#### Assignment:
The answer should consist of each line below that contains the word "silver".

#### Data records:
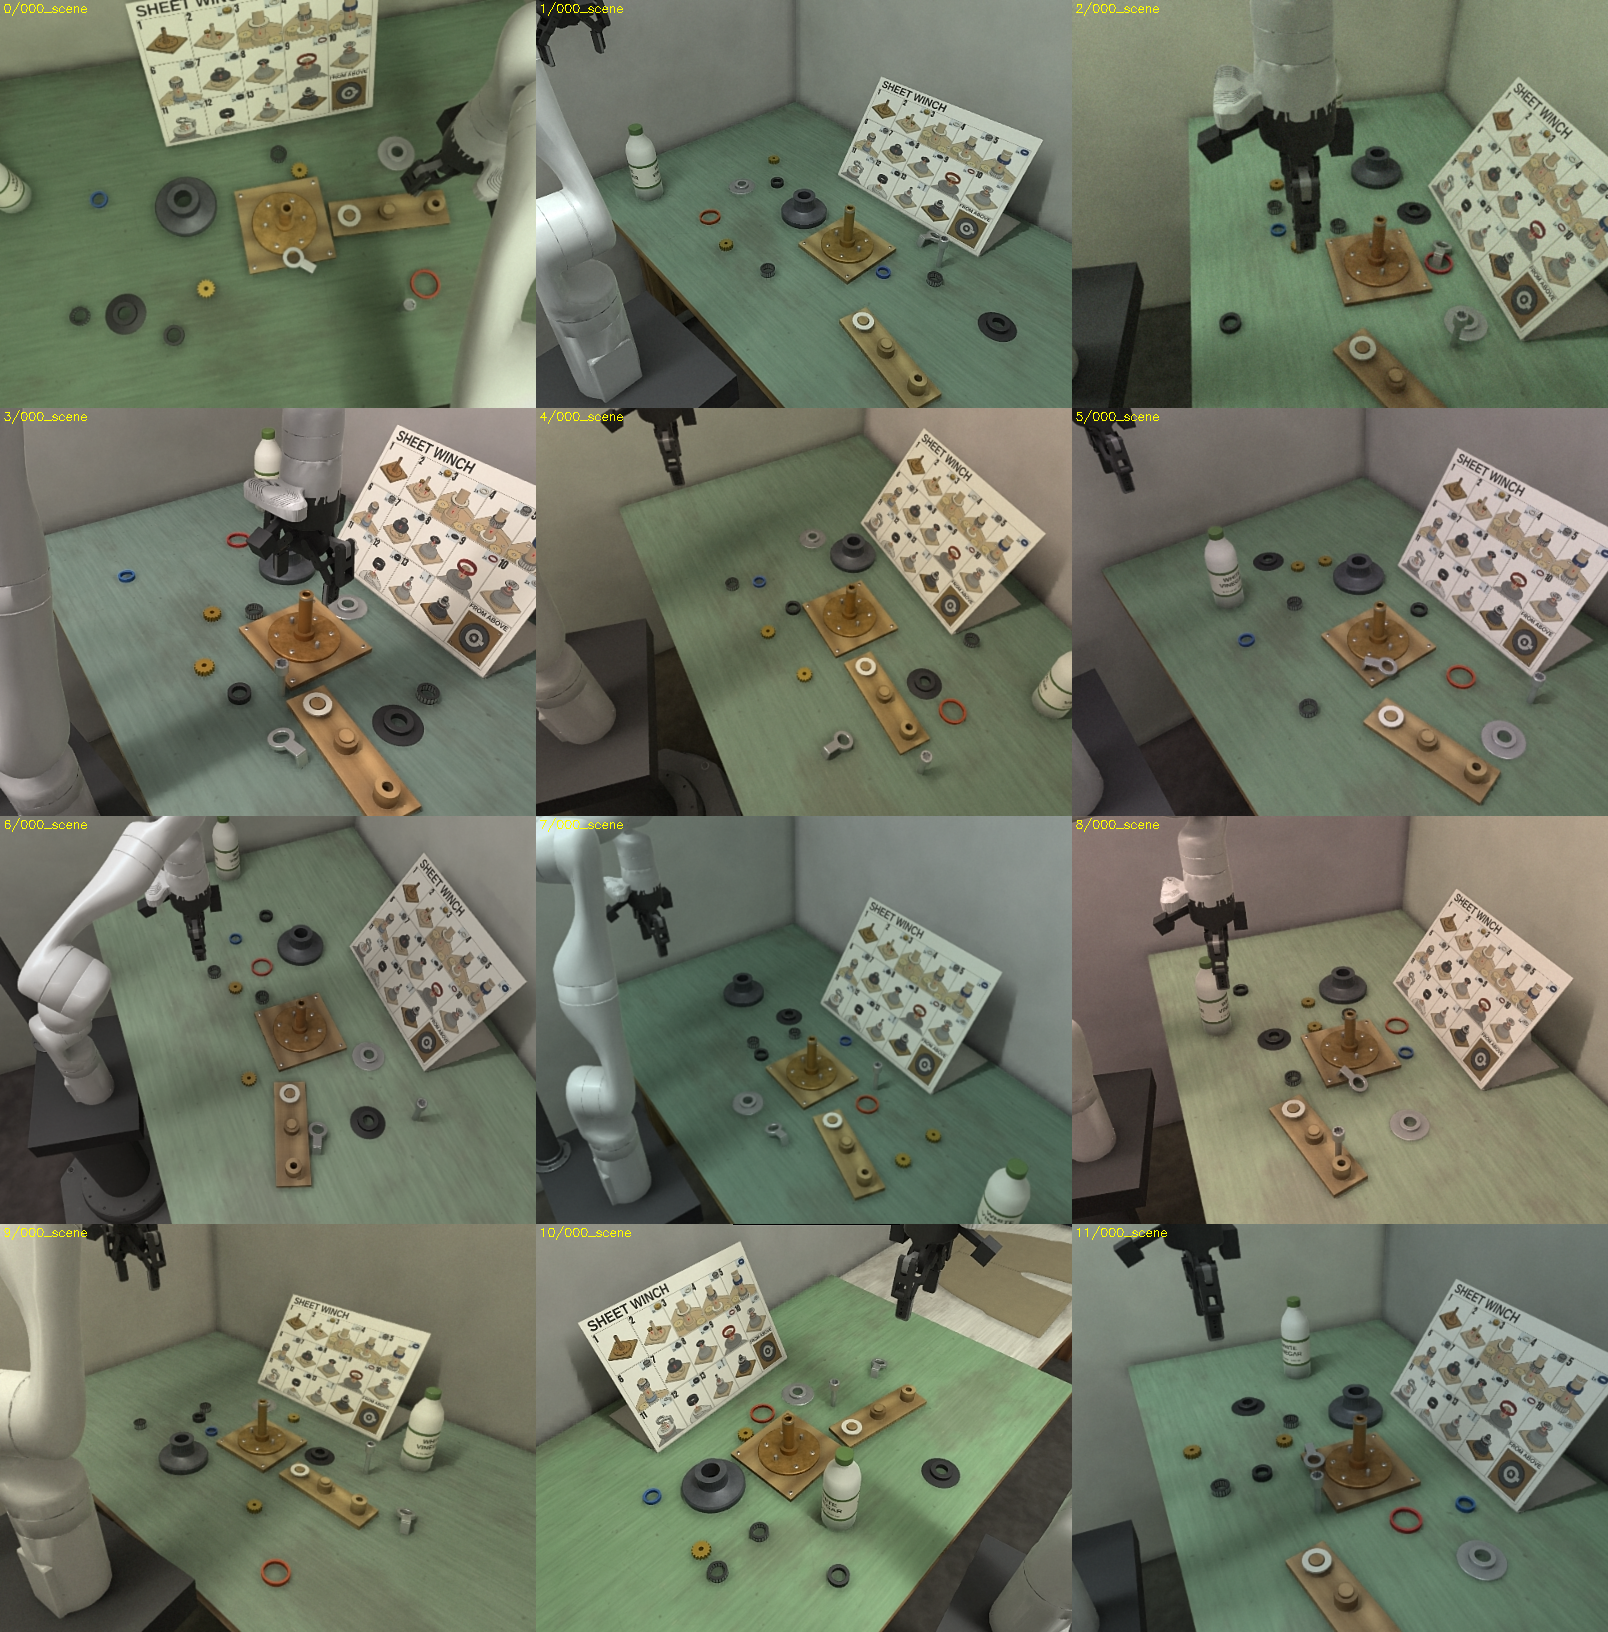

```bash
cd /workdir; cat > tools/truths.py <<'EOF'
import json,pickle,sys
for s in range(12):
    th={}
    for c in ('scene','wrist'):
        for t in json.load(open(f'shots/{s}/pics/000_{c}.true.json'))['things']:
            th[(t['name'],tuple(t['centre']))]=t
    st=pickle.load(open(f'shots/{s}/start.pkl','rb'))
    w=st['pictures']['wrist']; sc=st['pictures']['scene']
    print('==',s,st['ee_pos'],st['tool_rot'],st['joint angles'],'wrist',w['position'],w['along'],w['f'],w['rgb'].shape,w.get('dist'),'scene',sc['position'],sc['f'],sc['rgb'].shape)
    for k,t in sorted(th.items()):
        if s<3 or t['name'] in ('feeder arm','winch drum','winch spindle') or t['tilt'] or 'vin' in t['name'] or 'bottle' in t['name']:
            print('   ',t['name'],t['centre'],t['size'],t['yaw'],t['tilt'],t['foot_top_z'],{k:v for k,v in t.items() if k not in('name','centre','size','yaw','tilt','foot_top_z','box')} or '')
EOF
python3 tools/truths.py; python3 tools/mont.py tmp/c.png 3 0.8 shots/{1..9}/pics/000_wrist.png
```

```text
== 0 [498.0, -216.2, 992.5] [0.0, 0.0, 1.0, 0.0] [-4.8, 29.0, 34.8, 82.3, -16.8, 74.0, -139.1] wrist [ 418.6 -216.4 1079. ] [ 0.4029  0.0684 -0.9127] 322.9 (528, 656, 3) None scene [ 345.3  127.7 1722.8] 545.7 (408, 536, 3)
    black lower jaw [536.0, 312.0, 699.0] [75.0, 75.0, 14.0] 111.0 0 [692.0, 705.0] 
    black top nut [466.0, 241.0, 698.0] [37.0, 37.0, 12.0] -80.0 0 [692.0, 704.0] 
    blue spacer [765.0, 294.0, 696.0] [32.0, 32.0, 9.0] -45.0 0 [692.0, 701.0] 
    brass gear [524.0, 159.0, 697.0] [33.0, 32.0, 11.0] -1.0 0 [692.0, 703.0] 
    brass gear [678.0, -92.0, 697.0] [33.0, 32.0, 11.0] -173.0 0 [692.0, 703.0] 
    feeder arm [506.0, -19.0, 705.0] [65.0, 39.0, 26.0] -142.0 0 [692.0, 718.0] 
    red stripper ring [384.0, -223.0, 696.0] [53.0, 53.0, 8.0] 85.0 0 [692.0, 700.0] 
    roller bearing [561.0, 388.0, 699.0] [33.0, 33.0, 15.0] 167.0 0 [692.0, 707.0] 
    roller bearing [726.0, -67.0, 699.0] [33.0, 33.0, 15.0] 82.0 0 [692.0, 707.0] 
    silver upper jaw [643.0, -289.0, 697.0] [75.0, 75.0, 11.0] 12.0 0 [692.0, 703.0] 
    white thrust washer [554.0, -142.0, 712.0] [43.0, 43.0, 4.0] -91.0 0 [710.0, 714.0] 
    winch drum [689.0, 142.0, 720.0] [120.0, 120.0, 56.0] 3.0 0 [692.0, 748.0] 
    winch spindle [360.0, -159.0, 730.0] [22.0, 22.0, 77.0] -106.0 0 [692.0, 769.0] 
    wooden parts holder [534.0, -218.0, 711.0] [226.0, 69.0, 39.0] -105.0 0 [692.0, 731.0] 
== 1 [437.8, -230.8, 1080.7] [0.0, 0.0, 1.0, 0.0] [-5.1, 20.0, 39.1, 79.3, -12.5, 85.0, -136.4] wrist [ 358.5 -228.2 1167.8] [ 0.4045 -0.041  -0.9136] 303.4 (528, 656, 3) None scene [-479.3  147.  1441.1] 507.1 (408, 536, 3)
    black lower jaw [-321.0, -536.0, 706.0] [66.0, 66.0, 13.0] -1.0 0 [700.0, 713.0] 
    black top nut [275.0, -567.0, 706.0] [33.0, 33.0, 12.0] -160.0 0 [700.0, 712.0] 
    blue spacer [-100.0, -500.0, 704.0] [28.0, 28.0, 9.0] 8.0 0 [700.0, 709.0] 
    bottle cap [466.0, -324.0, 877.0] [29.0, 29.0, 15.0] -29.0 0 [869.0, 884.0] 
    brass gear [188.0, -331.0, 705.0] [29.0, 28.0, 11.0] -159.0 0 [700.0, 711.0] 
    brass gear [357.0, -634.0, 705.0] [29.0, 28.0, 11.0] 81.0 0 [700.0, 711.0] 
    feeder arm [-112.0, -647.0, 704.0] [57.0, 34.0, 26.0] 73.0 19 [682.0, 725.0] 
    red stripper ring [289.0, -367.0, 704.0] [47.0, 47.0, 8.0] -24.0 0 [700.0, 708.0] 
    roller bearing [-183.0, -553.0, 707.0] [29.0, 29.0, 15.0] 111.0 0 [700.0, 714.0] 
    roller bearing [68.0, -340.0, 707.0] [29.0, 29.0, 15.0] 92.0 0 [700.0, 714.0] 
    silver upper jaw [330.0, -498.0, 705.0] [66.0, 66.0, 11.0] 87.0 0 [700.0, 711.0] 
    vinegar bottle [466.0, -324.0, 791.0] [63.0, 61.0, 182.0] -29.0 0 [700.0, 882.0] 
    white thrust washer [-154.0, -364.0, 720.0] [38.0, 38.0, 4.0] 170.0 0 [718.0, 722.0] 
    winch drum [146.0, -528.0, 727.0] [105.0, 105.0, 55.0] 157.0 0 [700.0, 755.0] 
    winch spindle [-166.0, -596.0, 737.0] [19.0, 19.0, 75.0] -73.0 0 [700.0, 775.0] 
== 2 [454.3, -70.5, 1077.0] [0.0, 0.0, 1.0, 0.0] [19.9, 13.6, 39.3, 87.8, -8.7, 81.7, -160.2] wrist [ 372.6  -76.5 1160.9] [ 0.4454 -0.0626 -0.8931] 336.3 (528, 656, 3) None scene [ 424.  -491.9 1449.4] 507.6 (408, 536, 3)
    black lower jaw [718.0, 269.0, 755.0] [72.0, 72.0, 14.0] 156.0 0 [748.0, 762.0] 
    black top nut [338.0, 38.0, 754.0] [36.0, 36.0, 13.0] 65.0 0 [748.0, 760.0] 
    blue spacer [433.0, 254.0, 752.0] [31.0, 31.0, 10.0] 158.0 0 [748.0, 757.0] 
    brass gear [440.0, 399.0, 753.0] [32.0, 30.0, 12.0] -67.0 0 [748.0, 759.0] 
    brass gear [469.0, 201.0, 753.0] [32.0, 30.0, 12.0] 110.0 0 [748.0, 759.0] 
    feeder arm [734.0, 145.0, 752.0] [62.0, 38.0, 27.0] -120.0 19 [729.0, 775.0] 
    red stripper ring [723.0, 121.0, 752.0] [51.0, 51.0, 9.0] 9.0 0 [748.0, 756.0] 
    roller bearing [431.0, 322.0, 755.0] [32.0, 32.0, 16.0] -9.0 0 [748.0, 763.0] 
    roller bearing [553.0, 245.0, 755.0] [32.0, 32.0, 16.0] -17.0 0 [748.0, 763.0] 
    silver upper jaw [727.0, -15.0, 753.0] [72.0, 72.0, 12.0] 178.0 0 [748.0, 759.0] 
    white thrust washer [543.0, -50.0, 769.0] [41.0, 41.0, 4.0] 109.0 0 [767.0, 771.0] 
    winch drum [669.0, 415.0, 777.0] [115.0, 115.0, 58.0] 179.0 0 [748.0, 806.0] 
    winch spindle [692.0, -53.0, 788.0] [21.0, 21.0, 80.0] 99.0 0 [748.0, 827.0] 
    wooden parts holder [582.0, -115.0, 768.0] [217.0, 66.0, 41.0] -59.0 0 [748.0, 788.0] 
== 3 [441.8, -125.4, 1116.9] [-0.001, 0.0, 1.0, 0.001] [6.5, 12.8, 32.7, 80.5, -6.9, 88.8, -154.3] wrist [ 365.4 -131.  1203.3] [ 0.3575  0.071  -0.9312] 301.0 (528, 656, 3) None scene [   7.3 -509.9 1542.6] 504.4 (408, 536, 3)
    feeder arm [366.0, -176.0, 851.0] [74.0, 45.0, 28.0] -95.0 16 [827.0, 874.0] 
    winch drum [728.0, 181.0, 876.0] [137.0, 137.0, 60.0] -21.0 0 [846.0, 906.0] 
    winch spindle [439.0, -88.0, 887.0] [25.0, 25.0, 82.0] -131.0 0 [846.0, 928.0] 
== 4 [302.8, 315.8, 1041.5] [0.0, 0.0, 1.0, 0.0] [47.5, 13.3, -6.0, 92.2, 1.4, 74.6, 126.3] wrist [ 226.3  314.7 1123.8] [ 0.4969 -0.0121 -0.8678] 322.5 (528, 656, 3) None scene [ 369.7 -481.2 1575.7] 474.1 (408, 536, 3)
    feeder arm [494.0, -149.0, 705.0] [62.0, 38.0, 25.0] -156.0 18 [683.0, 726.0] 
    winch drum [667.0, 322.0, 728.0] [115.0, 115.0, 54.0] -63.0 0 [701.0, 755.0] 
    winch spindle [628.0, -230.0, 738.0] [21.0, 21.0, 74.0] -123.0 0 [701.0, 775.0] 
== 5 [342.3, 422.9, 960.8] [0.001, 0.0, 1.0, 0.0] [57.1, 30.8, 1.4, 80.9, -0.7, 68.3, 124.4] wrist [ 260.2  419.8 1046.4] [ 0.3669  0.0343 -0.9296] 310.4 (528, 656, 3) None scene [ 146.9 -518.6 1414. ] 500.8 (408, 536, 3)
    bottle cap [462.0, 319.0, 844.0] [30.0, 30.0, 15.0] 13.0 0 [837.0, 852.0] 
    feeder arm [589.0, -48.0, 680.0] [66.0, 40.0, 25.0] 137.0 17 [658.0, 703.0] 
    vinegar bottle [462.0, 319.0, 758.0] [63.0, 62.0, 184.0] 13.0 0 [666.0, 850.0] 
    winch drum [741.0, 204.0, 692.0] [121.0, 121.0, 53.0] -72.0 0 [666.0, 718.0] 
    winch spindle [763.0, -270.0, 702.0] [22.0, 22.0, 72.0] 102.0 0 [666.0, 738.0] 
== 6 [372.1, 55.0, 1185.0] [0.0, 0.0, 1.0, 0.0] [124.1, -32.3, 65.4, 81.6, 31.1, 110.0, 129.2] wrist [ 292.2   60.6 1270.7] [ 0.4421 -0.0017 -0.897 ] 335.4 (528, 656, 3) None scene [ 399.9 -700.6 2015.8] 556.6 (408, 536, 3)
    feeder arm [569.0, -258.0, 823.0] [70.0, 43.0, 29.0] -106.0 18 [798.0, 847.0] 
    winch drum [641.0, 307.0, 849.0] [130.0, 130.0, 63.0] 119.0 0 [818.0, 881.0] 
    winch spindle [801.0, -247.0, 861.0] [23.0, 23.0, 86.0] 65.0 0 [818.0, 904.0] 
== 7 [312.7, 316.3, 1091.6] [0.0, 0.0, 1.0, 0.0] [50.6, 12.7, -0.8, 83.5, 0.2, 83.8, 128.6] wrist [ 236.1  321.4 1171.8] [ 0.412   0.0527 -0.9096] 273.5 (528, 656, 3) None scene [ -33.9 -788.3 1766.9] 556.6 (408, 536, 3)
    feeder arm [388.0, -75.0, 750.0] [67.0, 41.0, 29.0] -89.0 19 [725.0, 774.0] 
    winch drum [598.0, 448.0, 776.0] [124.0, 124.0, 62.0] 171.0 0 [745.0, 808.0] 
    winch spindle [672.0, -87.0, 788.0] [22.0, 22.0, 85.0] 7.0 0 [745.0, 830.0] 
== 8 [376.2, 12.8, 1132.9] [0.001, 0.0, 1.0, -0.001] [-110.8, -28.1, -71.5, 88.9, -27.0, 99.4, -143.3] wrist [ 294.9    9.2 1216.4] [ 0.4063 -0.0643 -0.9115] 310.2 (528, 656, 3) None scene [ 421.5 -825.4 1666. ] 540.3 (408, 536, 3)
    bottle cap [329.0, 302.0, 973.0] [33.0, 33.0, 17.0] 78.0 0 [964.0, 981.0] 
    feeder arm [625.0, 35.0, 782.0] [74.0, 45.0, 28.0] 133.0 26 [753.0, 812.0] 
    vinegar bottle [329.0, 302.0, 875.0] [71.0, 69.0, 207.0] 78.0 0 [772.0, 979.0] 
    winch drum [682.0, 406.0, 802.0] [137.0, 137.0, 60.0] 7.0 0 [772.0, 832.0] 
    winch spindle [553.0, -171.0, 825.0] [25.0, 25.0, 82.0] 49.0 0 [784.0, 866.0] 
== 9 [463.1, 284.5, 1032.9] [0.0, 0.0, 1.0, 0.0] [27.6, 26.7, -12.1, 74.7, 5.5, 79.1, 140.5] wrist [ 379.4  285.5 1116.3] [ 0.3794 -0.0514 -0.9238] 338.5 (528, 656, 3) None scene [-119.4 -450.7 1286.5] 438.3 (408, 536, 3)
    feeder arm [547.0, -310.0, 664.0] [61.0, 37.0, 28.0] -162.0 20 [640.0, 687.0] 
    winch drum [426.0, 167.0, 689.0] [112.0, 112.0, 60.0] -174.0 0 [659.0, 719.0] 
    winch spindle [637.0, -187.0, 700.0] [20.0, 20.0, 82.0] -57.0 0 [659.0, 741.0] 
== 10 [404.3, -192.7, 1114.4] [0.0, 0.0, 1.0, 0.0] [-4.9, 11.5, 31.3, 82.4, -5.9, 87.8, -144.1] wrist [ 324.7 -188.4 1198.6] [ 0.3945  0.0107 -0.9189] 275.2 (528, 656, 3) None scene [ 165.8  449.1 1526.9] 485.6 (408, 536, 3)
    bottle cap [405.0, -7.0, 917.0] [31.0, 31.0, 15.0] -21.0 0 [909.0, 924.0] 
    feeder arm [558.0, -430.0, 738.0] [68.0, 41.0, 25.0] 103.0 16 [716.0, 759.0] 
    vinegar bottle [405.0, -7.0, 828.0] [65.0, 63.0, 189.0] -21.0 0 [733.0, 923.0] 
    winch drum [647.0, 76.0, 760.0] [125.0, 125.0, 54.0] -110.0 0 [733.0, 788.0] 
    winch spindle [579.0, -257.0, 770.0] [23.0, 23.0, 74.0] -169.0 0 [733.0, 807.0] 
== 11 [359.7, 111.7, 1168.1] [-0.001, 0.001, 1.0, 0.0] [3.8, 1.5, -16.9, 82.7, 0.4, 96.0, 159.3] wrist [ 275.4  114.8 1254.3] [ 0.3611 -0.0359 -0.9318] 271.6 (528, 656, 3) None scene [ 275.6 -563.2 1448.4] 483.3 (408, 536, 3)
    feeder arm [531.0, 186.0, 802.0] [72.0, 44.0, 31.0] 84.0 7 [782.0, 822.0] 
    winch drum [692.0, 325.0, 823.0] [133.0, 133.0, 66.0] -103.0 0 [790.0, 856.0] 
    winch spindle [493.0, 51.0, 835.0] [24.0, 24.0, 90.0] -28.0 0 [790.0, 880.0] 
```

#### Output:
    silver upper jaw [643.0, -289.0, 697.0] [75.0, 75.0, 11.0] 12.0 0 [692.0, 703.0] 
    silver upper jaw [330.0, -498.0, 705.0] [66.0, 66.0, 11.0] 87.0 0 [700.0, 711.0] 
    silver upper jaw [727.0, -15.0, 753.0] [72.0, 72.0, 12.0] 178.0 0 [748.0, 759.0] 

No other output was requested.